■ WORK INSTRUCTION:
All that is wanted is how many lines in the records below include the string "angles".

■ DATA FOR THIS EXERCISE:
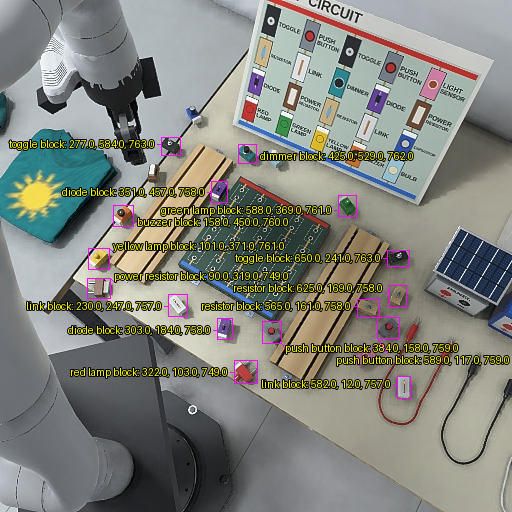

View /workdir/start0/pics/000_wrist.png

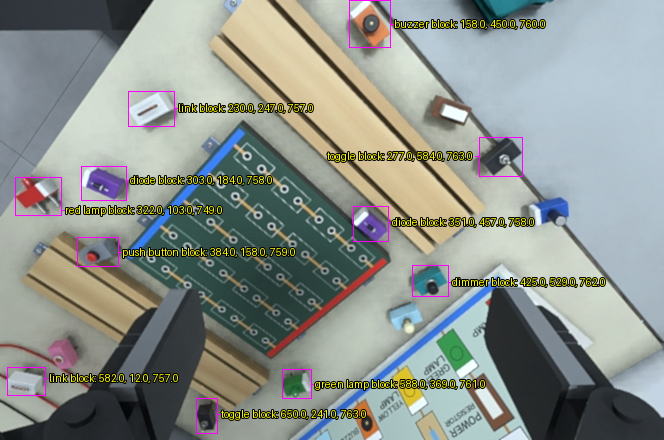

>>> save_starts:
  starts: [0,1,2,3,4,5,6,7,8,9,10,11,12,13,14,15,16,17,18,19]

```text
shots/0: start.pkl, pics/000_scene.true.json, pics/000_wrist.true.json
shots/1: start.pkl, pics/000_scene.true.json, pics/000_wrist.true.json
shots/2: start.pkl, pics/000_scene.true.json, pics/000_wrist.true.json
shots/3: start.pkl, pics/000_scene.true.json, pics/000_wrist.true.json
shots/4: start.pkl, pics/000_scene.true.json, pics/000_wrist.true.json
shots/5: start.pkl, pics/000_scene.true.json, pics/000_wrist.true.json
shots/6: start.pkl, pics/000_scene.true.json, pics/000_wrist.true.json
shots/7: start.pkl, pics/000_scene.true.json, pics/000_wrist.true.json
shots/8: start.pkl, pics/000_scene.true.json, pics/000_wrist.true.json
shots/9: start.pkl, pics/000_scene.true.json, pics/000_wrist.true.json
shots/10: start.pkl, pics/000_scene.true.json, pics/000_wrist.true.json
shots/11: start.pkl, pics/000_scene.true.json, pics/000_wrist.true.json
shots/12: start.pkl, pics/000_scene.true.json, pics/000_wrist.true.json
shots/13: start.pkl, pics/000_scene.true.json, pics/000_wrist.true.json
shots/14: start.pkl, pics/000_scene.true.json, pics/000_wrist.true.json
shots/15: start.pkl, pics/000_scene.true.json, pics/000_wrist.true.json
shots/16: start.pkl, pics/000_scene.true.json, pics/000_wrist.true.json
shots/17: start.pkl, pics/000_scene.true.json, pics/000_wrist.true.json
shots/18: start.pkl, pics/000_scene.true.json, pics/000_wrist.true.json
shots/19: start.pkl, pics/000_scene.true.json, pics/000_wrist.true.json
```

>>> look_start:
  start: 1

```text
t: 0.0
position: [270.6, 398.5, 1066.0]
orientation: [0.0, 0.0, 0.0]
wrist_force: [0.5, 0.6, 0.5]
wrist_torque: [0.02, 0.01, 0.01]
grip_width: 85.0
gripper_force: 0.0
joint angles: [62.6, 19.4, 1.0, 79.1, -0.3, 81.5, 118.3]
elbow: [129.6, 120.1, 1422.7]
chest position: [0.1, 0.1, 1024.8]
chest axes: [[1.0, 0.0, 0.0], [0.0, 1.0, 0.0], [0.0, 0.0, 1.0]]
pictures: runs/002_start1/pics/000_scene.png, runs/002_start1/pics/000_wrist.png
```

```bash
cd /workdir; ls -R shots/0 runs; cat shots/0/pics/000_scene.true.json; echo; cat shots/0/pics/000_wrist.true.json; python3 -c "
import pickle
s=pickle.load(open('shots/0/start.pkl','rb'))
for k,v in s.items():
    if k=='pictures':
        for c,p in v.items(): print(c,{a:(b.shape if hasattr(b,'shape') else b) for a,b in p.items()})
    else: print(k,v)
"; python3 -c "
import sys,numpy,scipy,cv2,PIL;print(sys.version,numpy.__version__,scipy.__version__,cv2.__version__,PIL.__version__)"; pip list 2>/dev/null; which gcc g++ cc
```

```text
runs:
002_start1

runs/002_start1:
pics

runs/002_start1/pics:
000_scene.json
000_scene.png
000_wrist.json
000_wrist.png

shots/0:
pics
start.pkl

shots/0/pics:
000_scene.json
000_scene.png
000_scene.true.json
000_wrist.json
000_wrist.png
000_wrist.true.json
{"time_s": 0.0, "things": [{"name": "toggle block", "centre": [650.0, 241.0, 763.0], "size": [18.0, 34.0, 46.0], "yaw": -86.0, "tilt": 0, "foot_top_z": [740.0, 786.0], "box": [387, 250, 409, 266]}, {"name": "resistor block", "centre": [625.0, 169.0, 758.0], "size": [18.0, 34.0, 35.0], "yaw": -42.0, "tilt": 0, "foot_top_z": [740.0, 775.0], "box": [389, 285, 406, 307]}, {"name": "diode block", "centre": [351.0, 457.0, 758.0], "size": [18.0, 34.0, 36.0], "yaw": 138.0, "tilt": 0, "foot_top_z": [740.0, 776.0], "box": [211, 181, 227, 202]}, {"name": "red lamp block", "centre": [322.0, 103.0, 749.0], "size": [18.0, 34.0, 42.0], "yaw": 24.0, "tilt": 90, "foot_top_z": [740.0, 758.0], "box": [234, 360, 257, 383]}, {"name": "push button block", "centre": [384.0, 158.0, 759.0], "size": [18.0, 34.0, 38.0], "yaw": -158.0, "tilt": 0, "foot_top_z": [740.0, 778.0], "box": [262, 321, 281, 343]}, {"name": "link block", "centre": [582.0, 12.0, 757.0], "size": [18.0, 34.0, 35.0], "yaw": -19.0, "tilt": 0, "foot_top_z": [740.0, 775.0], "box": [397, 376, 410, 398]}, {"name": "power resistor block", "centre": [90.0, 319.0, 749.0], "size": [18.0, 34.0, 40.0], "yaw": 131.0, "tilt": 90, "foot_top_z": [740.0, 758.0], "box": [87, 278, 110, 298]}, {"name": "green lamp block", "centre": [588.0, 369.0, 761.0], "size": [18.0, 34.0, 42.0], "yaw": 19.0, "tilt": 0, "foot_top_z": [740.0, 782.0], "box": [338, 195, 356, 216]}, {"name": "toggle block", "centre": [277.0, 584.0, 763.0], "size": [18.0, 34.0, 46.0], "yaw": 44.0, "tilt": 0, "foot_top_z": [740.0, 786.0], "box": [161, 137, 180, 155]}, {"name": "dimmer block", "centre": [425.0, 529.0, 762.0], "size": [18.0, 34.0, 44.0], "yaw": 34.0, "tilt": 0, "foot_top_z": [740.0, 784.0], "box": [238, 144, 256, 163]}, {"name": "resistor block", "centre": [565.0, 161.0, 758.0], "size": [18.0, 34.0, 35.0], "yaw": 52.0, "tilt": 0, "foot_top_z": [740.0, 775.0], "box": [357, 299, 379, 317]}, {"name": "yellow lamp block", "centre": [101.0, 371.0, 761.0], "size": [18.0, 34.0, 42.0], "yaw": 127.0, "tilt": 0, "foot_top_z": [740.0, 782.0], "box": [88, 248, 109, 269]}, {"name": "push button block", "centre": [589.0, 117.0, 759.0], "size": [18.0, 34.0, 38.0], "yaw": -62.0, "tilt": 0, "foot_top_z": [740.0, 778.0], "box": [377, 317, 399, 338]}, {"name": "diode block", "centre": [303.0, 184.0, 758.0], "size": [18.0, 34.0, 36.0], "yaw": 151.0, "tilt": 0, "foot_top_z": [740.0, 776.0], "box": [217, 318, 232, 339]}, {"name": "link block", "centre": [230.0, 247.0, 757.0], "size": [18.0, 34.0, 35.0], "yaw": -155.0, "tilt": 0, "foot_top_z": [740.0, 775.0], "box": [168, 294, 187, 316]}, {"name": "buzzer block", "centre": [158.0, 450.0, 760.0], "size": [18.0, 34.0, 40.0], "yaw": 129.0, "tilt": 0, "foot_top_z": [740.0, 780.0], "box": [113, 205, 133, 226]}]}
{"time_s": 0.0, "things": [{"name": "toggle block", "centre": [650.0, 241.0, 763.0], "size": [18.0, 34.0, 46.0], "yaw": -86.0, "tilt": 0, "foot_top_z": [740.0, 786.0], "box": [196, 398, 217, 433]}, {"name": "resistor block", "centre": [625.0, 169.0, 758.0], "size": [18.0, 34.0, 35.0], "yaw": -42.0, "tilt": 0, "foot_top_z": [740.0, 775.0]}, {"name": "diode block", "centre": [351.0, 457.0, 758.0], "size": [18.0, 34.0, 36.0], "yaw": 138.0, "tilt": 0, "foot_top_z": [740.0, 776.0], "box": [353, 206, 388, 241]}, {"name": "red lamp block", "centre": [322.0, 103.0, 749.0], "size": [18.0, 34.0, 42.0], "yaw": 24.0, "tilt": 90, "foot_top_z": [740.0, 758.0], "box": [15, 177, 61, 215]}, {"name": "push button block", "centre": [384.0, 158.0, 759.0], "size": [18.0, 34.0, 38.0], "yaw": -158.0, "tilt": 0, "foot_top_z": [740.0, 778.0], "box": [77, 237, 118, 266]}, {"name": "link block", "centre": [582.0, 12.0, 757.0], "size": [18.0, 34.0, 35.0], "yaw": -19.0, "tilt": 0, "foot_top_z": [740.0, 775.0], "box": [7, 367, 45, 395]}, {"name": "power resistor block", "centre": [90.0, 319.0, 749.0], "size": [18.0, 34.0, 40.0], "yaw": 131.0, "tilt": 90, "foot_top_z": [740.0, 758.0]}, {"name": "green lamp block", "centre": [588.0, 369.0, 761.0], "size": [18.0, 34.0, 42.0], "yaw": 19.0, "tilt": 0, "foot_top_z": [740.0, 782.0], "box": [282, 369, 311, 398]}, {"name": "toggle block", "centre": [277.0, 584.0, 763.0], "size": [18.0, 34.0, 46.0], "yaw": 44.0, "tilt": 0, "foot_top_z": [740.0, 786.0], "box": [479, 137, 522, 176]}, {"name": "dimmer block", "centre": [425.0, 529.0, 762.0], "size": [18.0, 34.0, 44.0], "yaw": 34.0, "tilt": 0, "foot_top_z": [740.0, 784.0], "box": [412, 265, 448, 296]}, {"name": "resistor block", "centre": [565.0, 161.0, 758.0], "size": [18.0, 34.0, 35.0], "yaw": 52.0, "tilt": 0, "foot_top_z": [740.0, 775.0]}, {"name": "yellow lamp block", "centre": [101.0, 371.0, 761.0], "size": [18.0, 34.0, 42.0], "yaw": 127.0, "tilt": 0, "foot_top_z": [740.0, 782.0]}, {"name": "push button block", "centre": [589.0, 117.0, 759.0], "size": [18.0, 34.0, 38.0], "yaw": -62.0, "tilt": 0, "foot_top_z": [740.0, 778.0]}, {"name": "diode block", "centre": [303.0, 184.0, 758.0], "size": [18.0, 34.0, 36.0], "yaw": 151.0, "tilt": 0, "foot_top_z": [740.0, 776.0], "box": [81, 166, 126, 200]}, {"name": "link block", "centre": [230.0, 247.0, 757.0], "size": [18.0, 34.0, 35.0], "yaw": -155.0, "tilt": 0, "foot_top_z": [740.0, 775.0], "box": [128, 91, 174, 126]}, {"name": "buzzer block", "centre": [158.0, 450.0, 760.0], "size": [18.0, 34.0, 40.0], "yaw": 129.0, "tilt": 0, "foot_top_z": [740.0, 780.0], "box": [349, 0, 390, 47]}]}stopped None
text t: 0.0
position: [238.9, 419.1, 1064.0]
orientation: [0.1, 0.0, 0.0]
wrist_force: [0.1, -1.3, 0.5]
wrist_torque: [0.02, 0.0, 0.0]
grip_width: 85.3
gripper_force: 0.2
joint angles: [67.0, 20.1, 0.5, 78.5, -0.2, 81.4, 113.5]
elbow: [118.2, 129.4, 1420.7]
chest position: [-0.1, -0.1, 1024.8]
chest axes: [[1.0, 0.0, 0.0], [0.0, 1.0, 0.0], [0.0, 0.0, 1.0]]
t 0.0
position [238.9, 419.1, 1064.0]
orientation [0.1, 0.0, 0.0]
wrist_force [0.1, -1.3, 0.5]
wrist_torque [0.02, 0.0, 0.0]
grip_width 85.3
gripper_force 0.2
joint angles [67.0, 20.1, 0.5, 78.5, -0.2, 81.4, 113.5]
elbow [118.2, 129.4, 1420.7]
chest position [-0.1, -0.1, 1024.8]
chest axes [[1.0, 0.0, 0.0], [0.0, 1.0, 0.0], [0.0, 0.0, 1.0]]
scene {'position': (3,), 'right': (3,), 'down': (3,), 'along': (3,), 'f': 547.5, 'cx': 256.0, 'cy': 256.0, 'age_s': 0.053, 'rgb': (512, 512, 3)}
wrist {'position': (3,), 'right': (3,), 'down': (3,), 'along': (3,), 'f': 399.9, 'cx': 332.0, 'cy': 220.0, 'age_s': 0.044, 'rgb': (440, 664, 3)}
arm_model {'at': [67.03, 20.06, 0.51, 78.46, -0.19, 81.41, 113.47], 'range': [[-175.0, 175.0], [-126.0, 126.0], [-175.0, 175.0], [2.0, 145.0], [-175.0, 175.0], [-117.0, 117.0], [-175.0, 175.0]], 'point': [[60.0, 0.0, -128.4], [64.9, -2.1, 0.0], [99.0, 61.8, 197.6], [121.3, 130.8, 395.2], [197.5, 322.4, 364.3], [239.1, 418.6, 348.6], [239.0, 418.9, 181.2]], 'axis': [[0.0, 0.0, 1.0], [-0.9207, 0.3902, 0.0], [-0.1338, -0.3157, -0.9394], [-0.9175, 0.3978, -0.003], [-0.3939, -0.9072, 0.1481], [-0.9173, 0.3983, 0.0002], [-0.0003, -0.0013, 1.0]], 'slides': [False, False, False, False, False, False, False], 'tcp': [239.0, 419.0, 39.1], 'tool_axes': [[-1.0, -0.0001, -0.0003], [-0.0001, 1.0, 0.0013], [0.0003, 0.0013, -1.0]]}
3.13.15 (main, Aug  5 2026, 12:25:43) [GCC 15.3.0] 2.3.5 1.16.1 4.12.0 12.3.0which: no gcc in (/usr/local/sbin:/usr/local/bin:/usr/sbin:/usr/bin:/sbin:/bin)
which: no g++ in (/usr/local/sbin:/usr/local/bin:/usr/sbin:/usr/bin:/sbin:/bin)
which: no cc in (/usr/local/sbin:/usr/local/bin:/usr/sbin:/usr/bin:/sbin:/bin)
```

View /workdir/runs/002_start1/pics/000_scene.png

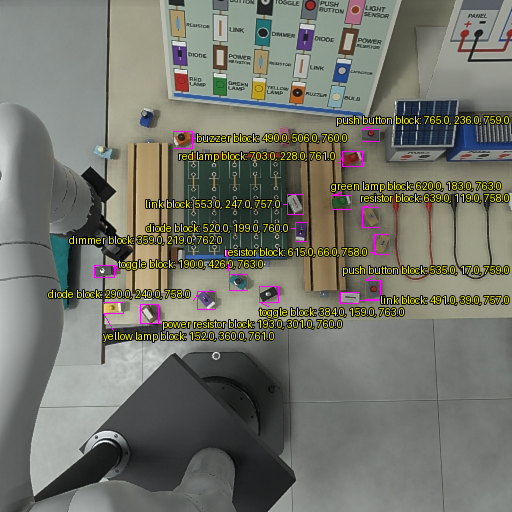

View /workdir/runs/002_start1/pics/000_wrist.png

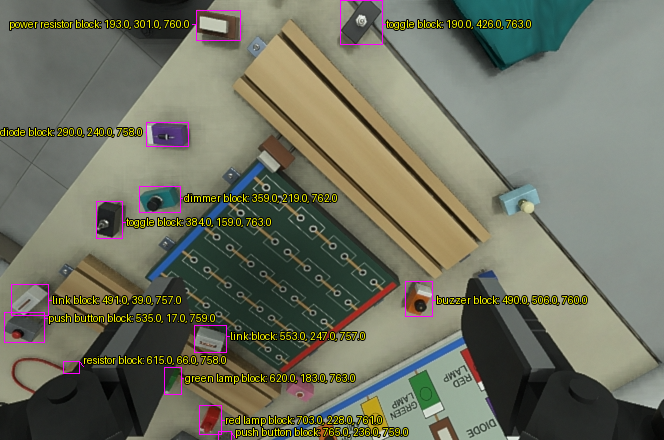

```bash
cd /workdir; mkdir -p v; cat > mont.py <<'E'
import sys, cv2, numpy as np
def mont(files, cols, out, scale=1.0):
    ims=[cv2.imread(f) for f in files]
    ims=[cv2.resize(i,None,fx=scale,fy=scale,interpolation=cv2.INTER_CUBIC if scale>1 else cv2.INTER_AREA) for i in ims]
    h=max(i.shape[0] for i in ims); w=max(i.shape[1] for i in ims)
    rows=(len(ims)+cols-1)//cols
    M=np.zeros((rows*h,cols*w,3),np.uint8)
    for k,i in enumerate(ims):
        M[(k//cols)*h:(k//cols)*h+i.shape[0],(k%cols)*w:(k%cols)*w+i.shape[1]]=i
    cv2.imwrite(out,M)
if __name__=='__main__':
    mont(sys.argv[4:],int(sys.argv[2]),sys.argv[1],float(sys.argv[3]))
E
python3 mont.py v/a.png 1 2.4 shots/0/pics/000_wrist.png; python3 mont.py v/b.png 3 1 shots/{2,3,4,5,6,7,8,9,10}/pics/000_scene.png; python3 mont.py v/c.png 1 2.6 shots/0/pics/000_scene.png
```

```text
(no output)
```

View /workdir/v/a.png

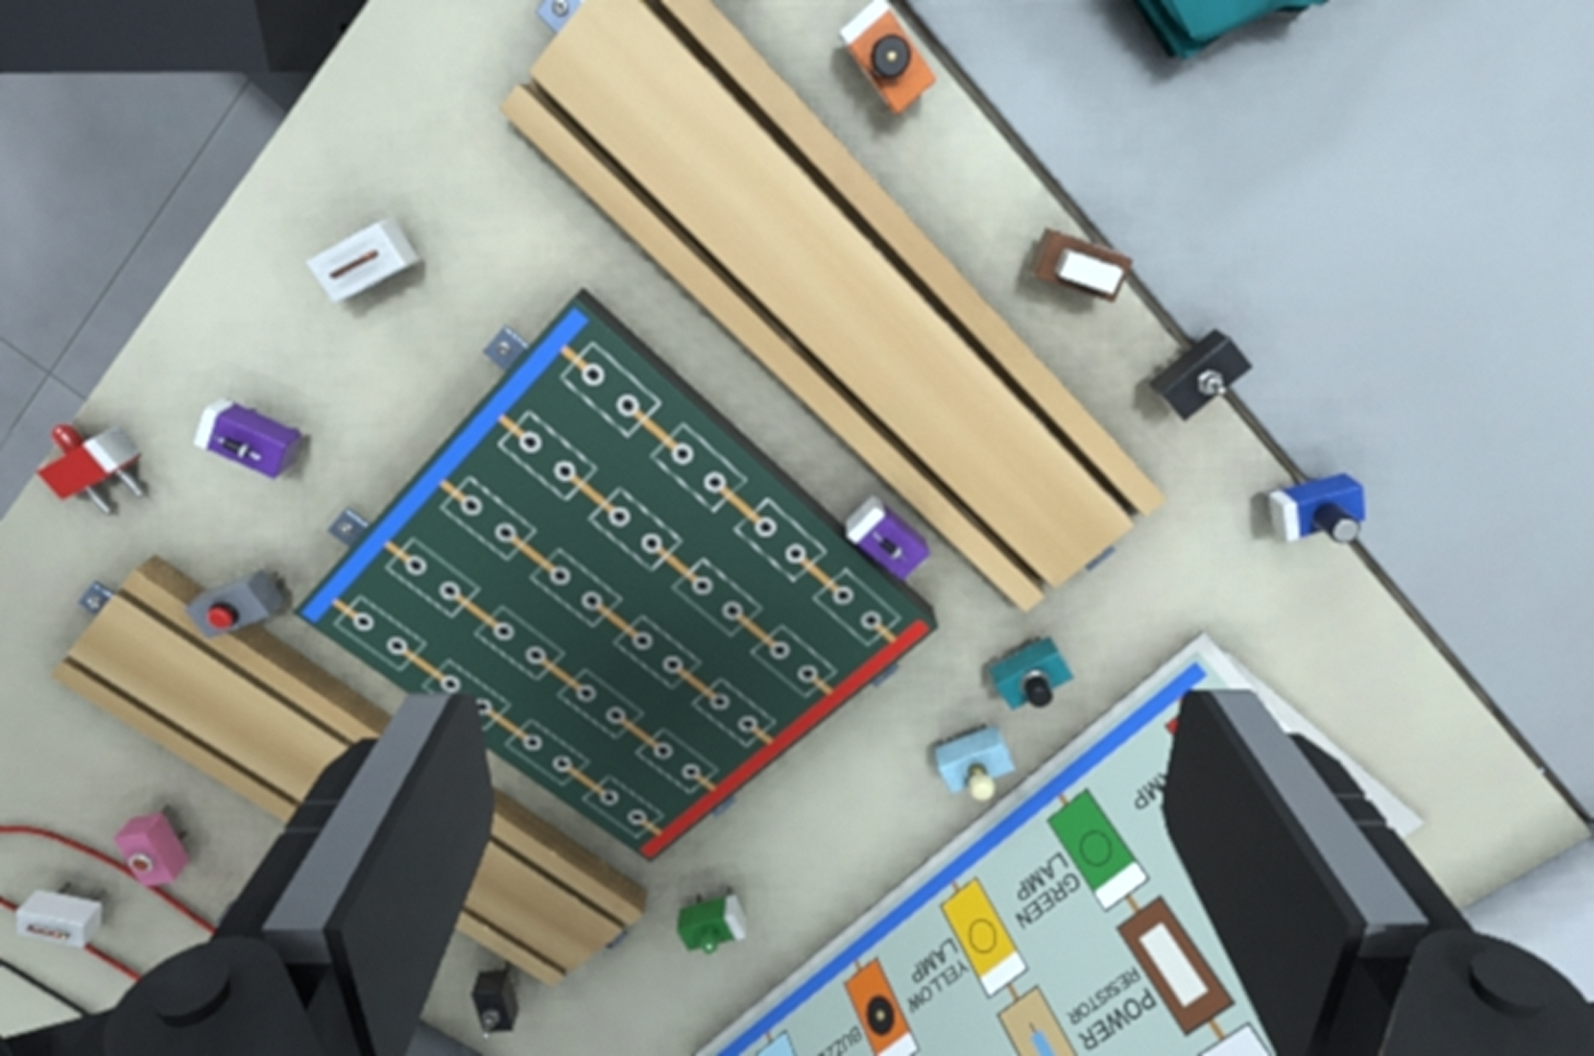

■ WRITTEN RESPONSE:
3